Abstract | November 18, 2023
Treating Hypertension could be Life Threatening: A Case of TEN Associated with Meloxicam and Allopurinol for Treatment of Gout After Starting Hydrochlorothiazide for the Treatment of Hypertension
Learning Objectives
- Identify TEN based on symptoms and body surface area involvement.
- Swift discovery of causative agents should be discontinued.
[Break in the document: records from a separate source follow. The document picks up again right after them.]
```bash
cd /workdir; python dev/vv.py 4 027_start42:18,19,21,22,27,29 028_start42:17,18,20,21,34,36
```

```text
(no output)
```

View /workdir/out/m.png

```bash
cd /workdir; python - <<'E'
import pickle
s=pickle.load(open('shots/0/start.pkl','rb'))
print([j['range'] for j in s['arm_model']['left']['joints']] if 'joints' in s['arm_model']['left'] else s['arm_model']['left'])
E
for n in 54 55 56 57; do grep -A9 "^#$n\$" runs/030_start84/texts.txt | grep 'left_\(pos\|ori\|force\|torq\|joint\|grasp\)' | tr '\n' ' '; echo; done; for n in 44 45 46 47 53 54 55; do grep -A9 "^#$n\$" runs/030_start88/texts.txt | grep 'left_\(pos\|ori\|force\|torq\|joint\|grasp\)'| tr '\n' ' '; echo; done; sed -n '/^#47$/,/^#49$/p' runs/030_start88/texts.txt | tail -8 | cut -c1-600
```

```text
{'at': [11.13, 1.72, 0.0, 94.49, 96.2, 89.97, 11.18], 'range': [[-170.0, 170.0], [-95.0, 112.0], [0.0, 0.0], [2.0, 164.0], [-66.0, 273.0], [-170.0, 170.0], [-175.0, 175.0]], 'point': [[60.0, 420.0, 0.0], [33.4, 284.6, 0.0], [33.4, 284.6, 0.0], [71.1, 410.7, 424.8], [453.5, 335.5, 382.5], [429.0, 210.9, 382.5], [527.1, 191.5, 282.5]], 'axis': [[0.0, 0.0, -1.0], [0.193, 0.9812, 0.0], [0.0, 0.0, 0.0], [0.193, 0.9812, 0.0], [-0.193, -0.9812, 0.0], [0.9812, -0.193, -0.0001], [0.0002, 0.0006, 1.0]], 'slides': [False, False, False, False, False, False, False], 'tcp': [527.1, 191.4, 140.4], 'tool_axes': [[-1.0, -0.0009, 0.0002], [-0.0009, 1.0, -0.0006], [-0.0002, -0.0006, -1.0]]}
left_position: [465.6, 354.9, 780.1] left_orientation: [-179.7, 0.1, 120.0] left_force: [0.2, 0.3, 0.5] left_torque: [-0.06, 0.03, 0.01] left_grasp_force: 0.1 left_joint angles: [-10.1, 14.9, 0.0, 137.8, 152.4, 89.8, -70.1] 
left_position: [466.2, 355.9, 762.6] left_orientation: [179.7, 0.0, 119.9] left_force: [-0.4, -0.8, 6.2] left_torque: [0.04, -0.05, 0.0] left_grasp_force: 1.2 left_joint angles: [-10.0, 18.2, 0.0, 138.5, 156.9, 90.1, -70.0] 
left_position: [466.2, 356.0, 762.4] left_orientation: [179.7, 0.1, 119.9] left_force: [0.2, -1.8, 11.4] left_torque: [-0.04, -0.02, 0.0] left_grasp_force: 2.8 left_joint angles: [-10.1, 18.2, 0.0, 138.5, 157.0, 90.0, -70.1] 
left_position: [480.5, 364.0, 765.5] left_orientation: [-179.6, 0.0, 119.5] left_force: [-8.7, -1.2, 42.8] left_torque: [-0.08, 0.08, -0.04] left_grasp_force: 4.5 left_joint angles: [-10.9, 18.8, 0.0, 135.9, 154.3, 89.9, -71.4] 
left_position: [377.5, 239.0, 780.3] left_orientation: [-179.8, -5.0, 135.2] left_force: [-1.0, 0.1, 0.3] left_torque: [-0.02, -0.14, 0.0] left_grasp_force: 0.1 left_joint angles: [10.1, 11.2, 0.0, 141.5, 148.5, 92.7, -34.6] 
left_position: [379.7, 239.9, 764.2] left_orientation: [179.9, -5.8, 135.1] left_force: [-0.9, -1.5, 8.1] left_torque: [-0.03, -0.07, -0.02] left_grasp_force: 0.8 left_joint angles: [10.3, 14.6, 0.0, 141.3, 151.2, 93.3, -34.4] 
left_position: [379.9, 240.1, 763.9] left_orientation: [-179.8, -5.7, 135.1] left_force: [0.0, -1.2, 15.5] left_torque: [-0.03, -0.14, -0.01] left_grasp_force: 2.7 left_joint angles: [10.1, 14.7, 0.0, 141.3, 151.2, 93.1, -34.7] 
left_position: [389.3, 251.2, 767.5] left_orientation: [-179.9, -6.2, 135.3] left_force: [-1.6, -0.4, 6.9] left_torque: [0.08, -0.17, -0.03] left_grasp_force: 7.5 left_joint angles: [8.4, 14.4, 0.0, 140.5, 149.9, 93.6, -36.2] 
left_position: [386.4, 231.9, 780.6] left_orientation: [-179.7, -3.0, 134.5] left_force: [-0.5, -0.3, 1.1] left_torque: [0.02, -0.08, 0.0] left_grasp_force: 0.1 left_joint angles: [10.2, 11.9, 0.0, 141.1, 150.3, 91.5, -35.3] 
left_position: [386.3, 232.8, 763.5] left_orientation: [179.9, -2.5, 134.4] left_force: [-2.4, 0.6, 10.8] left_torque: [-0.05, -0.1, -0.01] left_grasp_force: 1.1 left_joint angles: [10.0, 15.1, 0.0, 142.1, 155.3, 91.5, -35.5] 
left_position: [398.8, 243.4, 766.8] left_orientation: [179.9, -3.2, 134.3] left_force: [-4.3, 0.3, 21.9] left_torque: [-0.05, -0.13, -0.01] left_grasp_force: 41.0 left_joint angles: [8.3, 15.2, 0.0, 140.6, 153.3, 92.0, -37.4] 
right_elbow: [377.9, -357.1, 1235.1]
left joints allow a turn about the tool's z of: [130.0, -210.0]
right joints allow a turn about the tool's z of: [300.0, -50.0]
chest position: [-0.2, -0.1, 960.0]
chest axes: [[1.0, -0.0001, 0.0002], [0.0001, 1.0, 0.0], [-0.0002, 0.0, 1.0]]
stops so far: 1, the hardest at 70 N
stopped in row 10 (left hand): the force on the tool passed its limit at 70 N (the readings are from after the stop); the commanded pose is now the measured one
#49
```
- Understand the importance of a multidisciplinary team when treating TEN.
Introduction:
Toxic epidermal necrolysis (TEN) is a rare (1.9 per million adults per year in the United States) and life-threatening condition. It has been associated with a 30-50% mortality rate. Medications are the most common cause of this mucocutaneous reaction. Identifying and stopping the causative agent is the mainstay to improve outcomes. Here we present a case of a 41 year old male who was diagnosed with TEN after starting treatment for gout that was a consequence of treating hypertension with hydrochlorothiazide.
Case presentation:
A 41 year old African American man with a medical history of hypertension presented with >50% of desquamative skin rash involving his face, bilateral axillary region, eyes and urogenital region which worsened within a week of starting allopurinol and meloxicam. Three months prior, he was started on hydrochlorothiazide for hypertension and he subsequently developed gout which prompted the initiation of meloxicam and allopurinol. Dermatology performed a punch biopsy with confirmation of TEN. Diluted chlorhexidine and cleansing wipes,petrolatum, bacitracin ointments were used daily. Ophthalmology recommended erythromycin ointments applied around the eyes. Urology recommended Foley placement to prevent any urethral obstruction. He received cefepime, vancomycin x 11 days and 2 g/kg IVIG x 3 days.Allopurinol, meloxicam, and HCTZ were all discontinued and added to the allergy list. Patient experienced significant improvement within two weeks and was discharged on colchicine for gout, amlodipine and losartan for hypertension.
Discussion:
TEN can be caused by medications, infections, vaccines or can be idiopathic. There is no proven effective treatment modality which makes management a challenge. Evaluation with a multidisciplinary team is recommended due to the spectrum and complexity of the symptoms. Though hydrochlorothiazide is one of the first line agents for hypertension, it can be fatal. The patient most likely developed the T-cell mediated, type IV hypersensitivity disorder seen in TEN after the addition of allopurinol and meloxicam.
Conclusion:
Multiple medications have been associated with TEN. A full and detailed medication reconciliation should be performed to identify and stop the causative agent. It is extremely important to educate the patient to prevent further exposures to the causative agent.